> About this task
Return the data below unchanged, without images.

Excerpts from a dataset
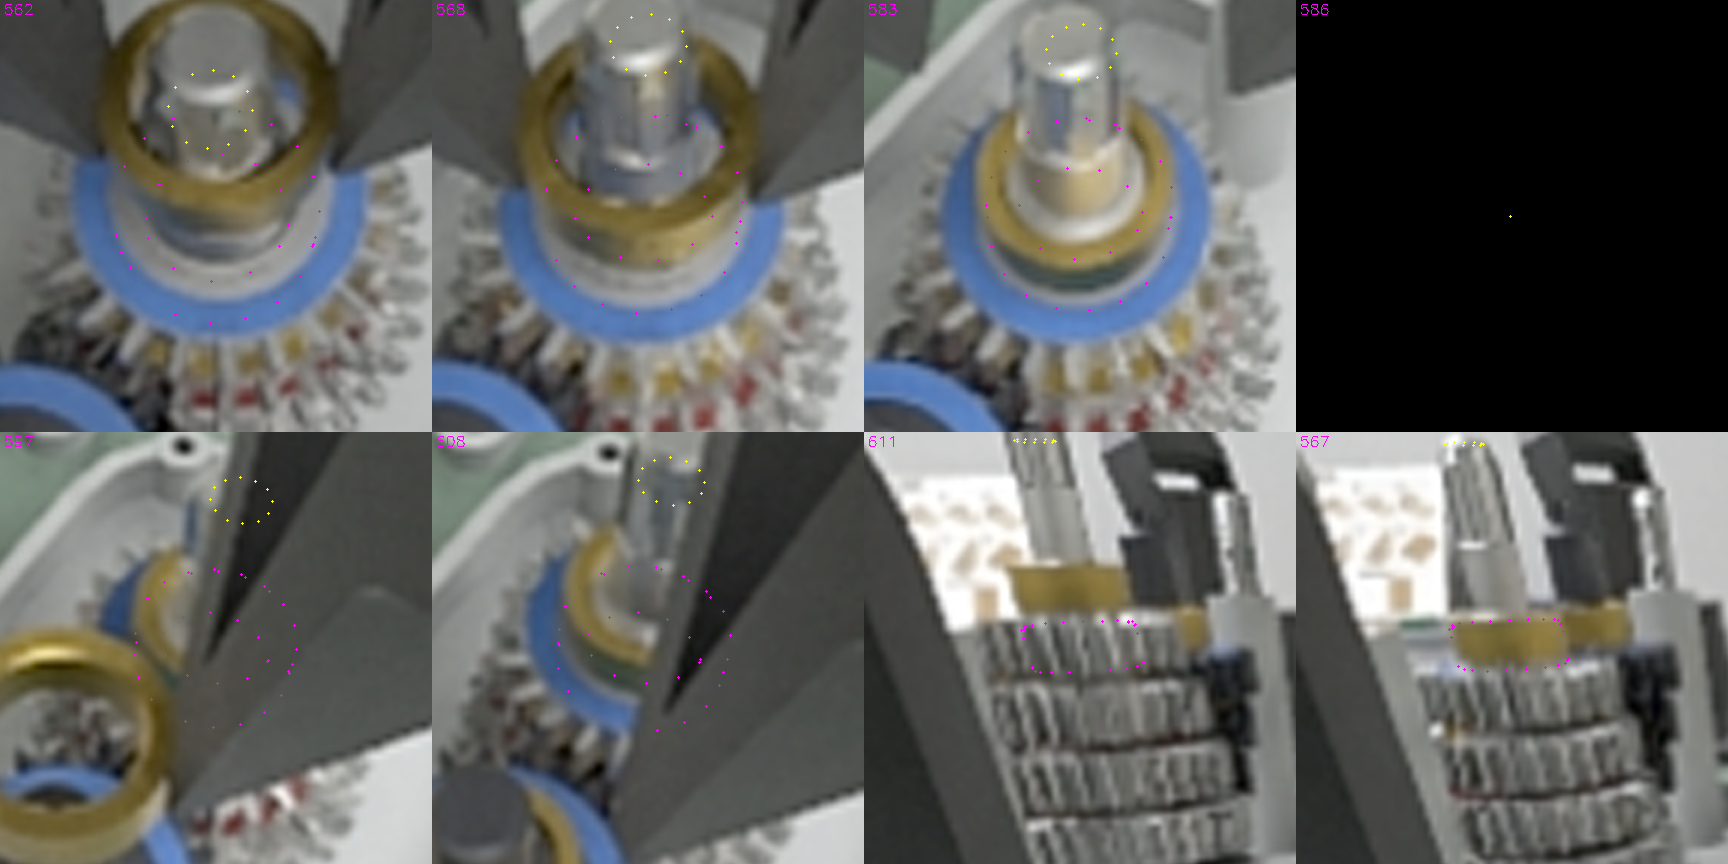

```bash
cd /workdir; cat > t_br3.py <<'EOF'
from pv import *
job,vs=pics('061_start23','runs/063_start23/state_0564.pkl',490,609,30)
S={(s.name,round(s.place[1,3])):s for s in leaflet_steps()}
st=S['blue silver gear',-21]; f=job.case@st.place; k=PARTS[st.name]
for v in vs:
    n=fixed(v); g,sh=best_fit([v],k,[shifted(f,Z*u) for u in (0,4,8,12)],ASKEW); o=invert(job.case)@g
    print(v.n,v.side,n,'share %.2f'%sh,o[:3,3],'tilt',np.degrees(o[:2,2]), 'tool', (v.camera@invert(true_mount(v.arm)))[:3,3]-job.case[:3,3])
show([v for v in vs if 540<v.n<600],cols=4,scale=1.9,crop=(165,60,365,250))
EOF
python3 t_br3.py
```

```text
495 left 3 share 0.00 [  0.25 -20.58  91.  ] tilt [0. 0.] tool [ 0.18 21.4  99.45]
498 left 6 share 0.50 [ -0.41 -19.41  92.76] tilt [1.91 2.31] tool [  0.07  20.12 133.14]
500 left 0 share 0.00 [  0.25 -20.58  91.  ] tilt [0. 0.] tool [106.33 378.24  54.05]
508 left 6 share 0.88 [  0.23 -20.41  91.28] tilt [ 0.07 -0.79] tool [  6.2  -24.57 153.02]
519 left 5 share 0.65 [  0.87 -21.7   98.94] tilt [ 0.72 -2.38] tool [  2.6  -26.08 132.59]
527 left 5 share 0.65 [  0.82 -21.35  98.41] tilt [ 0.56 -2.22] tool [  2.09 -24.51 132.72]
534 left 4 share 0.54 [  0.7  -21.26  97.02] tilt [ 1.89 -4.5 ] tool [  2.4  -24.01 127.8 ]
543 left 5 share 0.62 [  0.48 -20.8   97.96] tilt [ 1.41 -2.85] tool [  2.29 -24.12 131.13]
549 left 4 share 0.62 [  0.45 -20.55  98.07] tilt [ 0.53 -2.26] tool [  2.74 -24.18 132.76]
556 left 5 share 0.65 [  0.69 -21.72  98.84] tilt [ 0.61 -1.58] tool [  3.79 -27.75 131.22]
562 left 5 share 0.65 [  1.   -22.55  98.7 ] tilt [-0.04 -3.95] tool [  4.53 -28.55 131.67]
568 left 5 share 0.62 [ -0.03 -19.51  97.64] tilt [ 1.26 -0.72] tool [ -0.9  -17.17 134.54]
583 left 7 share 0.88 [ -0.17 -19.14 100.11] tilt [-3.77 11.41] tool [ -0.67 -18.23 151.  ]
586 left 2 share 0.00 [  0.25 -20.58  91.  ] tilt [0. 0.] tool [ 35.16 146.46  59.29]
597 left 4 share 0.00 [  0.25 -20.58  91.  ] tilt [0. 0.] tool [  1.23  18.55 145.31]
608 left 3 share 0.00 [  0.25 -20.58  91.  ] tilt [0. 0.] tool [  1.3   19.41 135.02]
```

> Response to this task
```bash
cd /workdir; cat > t_br3.py <<'EOF'
from pv import *
job,vs=pics('061_start23','runs/063_start23/state_0564.pkl',490,609,30)
S={(s.name,round(s.place[1,3])):s for s in leaflet_steps()}
st=S['blue silver gear',-21]; f=job.case@st.place; k=PARTS[st.name]
for v in vs:
    n=fixed(v); g,sh=best_fit([v],k,[shifted(f,Z*u) for u in (0,4,8,12)],ASKEW); o=invert(job.case)@g
    print(v.n,v.side,n,'share %.2f'%sh,o[:3,3],'tilt',np.degrees(o[:2,2]), 'tool', (v.camera@invert(true_mount(v.arm)))[:3,3]-job.case[:3,3])
show([v for v in vs if 540<v.n<600],cols=4,scale=1.9,crop=(165,60,365,250))
EOF
python3 t_br3.py
```

```text
495 left 3 share 0.00 [  0.25 -20.58  91.  ] tilt [0. 0.] tool [ 0.18 21.4  99.45]
498 left 6 share 0.50 [ -0.41 -19.41  92.76] tilt [1.91 2.31] tool [  0.07  20.12 133.14]
500 left 0 share 0.00 [  0.25 -20.58  91.  ] tilt [0. 0.] tool [106.33 378.24  54.05]
508 left 6 share 0.88 [  0.23 -20.41  91.28] tilt [ 0.07 -0.79] tool [  6.2  -24.57 153.02]
519 left 5 share 0.65 [  0.87 -21.7   98.94] tilt [ 0.72 -2.38] tool [  2.6  -26.08 132.59]
527 left 5 share 0.65 [  0.82 -21.35  98.41] tilt [ 0.56 -2.22] tool [  2.09 -24.51 132.72]
534 left 4 share 0.54 [  0.7  -21.26  97.02] tilt [ 1.89 -4.5 ] tool [  2.4  -24.01 127.8 ]
543 left 5 share 0.62 [  0.48 -20.8   97.96] tilt [ 1.41 -2.85] tool [  2.29 -24.12 131.13]
549 left 4 share 0.62 [  0.45 -20.55  98.07] tilt [ 0.53 -2.26] tool [  2.74 -24.18 132.76]
556 left 5 share 0.65 [  0.69 -21.72  98.84] tilt [ 0.61 -1.58] tool [  3.79 -27.75 131.22]
562 left 5 share 0.65 [  1.   -22.55  98.7 ] tilt [-0.04 -3.95] tool [  4.53 -28.55 131.67]
568 left 5 share 0.62 [ -0.03 -19.51  97.64] tilt [ 1.26 -0.72] tool [ -0.9  -17.17 134.54]
583 left 7 share 0.88 [ -0.17 -19.14 100.11] tilt [-3.77 11.41] tool [ -0.67 -18.23 151.  ]
586 left 2 share 0.00 [  0.25 -20.58  91.  ] tilt [0. 0.] tool [ 35.16 146.46  59.29]
597 left 4 share 0.00 [  0.25 -20.58  91.  ] tilt [0. 0.] tool [  1.23  18.55 145.31]
608 left 3 share 0.00 [  0.25 -20.58  91.  ] tilt [0. 0.] tool [  1.3   19.41 135.02]
```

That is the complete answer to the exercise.